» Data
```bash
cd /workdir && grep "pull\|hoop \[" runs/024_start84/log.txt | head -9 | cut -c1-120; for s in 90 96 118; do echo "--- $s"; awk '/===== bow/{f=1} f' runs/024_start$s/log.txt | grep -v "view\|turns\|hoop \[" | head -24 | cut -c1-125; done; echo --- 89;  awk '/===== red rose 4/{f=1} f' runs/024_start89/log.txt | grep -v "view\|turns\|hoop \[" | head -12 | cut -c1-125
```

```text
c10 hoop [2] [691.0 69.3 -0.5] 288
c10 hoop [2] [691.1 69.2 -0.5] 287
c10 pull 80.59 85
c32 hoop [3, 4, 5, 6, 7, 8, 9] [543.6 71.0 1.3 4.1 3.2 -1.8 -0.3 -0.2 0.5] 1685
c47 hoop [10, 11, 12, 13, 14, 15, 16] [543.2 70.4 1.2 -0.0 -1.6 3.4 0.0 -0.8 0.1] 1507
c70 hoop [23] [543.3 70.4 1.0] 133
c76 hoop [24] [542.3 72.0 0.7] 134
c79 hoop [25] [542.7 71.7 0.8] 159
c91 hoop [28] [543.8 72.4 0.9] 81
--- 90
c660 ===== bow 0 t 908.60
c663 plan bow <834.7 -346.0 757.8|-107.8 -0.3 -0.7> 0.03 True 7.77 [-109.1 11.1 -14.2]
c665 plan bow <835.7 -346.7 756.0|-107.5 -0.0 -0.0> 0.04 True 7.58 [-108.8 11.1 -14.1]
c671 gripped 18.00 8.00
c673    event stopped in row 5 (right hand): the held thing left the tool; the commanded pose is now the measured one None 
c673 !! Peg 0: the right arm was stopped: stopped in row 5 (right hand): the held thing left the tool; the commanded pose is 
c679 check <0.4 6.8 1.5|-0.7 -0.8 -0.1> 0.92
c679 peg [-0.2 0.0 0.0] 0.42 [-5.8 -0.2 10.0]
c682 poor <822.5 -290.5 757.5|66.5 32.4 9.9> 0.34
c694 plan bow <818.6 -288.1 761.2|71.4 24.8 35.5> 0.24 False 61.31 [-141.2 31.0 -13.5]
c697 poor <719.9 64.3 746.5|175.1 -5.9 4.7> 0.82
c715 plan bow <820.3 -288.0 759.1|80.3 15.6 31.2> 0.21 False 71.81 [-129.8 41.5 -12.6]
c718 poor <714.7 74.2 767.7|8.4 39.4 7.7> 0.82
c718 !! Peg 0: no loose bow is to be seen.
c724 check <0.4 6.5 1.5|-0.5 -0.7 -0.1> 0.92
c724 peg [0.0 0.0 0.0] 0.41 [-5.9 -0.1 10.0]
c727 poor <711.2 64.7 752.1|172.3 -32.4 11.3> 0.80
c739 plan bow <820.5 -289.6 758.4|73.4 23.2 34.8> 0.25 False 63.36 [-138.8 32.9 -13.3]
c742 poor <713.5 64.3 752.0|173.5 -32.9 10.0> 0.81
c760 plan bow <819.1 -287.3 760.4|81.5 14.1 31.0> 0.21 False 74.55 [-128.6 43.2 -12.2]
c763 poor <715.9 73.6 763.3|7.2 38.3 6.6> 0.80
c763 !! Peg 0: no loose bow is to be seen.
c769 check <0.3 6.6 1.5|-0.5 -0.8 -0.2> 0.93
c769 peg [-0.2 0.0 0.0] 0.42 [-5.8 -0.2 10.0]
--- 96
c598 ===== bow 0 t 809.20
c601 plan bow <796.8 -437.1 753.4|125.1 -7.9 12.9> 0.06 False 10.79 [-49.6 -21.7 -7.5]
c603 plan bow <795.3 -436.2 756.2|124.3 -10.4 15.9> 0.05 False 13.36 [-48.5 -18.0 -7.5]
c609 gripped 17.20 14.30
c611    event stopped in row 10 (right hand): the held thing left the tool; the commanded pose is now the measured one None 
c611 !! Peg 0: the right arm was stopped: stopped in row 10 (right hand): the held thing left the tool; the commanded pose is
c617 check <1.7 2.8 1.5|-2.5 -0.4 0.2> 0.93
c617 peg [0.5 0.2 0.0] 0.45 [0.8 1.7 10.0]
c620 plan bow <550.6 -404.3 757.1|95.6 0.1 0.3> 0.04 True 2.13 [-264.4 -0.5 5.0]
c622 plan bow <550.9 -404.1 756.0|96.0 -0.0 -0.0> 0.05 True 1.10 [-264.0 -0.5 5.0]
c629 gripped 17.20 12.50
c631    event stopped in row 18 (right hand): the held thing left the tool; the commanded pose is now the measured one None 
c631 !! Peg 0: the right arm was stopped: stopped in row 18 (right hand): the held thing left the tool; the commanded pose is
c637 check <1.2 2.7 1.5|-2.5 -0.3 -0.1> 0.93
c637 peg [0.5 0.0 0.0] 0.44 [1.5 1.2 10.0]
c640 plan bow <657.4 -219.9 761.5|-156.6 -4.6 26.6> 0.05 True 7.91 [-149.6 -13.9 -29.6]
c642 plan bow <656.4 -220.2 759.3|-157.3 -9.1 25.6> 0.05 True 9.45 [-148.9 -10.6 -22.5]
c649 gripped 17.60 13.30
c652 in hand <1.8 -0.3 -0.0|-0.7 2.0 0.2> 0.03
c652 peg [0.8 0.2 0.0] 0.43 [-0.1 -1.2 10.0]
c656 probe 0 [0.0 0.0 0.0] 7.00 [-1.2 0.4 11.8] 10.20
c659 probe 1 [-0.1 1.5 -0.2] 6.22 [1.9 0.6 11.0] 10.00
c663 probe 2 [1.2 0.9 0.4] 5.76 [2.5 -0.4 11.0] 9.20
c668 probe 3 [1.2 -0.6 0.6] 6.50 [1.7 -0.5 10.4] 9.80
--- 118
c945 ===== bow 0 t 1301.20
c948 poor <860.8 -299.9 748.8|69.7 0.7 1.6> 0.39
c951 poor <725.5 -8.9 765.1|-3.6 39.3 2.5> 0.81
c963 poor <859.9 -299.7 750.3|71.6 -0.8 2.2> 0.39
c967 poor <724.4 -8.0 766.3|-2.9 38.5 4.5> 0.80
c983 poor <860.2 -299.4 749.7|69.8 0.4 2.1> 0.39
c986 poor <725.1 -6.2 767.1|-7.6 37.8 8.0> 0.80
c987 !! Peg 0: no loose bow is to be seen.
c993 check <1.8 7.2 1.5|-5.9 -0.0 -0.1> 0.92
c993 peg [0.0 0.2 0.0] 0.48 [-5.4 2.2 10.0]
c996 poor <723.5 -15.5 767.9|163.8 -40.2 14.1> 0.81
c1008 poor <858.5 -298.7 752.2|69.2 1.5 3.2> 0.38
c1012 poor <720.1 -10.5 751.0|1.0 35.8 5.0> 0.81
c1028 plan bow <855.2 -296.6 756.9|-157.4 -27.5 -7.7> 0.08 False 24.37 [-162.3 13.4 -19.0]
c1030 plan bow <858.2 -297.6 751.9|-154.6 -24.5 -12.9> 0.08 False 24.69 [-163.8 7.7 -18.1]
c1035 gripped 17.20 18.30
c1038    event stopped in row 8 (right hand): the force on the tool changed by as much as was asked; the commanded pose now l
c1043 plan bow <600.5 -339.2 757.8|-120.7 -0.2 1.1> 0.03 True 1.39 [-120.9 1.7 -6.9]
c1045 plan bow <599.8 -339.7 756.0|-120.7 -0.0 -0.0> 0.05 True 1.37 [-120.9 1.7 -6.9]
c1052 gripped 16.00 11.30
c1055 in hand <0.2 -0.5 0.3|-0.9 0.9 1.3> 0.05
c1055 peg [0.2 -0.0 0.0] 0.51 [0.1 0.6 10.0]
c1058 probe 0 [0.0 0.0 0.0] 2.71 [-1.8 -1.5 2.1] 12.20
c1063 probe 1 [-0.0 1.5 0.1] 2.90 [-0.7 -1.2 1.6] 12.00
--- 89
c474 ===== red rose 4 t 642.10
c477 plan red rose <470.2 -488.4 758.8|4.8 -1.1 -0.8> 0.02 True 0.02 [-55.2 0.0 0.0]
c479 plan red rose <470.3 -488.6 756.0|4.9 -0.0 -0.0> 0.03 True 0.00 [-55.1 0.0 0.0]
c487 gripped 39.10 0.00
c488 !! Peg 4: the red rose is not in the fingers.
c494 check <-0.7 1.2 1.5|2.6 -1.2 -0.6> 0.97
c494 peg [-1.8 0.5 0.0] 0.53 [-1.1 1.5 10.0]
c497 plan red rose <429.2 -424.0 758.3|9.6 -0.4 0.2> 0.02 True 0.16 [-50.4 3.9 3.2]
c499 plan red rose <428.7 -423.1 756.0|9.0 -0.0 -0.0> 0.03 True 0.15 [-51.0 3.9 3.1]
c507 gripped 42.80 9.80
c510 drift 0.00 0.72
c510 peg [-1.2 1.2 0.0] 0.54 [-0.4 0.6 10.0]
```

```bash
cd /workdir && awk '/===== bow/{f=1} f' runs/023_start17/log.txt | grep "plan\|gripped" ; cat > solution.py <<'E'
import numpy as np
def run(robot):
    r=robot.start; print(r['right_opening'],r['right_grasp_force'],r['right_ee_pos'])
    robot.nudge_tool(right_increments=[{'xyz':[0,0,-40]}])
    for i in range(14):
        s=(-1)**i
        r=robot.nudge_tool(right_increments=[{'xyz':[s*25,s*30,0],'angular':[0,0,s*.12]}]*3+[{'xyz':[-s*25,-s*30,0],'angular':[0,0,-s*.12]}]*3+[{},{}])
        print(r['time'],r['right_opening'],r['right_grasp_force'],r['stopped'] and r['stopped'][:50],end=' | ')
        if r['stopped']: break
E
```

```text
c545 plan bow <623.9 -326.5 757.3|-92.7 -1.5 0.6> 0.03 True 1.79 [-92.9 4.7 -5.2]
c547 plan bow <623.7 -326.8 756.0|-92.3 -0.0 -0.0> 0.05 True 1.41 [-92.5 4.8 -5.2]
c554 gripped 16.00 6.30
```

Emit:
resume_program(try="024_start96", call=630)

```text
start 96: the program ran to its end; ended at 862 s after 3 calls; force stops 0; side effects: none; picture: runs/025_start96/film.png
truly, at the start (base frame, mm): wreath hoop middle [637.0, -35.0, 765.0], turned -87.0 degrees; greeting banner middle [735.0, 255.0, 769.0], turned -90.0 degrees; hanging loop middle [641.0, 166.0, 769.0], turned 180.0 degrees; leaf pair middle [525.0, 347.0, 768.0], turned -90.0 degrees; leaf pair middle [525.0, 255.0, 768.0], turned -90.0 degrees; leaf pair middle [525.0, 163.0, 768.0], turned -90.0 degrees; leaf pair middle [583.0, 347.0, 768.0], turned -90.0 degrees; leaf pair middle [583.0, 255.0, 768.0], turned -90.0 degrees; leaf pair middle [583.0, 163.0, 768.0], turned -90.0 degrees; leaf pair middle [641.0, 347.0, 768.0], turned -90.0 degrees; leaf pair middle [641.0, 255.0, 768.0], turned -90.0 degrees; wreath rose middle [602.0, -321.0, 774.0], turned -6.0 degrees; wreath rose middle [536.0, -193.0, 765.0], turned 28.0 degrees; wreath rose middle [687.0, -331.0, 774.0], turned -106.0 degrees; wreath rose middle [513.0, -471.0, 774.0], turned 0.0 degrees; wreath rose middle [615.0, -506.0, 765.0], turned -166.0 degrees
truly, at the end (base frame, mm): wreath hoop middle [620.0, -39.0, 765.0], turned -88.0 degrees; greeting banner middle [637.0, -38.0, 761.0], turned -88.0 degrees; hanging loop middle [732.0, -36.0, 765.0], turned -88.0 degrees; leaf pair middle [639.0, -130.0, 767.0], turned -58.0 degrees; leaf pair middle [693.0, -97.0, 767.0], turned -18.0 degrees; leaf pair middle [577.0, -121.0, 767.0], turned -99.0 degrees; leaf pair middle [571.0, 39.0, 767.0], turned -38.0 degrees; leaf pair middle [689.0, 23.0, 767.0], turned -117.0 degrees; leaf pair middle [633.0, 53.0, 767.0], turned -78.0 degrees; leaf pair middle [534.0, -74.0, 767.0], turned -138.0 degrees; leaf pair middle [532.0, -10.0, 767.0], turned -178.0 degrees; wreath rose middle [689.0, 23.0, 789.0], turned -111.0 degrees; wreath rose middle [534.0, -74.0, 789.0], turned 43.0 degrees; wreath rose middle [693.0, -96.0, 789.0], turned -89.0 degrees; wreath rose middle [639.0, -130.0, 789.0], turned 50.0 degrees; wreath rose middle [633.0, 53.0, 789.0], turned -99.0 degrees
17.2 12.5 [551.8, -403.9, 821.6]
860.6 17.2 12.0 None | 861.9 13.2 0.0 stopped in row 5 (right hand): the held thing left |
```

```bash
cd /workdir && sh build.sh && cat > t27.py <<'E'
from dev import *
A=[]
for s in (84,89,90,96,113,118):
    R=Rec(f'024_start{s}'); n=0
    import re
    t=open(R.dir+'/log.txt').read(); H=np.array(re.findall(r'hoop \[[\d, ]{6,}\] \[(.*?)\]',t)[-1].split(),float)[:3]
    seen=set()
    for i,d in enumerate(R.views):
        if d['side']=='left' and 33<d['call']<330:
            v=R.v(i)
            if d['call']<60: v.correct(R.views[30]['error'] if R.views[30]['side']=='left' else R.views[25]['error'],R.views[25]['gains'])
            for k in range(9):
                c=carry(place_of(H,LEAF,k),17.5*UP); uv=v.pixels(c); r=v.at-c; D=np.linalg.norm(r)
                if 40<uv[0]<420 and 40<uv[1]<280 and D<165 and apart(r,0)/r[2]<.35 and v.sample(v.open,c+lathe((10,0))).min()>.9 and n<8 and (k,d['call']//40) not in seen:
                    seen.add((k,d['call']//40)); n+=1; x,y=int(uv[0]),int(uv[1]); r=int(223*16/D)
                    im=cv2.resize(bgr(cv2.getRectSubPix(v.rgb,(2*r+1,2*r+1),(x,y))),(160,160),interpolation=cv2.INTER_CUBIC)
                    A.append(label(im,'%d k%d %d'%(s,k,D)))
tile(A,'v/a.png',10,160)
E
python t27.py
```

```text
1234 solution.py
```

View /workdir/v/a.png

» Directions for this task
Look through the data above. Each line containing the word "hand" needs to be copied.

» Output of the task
c673    event stopped in row 5 (right hand): the held thing left the tool; the commanded pose is now the measured one None 
c673 !! Peg 0: the right arm was stopped: stopped in row 5 (right hand): the held thing left the tool; the commanded pose is 
c611    event stopped in row 10 (right hand): the held thing left the tool; the commanded pose is now the measured one None 
c611 !! Peg 0: the right arm was stopped: stopped in row 10 (right hand): the held thing left the tool; the commanded pose is
c631    event stopped in row 18 (right hand): the held thing left the tool; the commanded pose is now the measured one None 
c631 !! Peg 0: the right arm was stopped: stopped in row 18 (right hand): the held thing left the tool; the commanded pose is
c652 in hand <1.8 -0.3 -0.0|-0.7 2.0 0.2> 0.03
c1038    event stopped in row 8 (right hand): the force on the tool changed by as much as was asked; the commanded pose now l
c1055 in hand <0.2 -0.5 0.3|-0.9 0.9 1.3> 0.05
860.6 17.2 12.0 None | 861.9 13.2 0.0 stopped in row 5 (right hand): the held thing left |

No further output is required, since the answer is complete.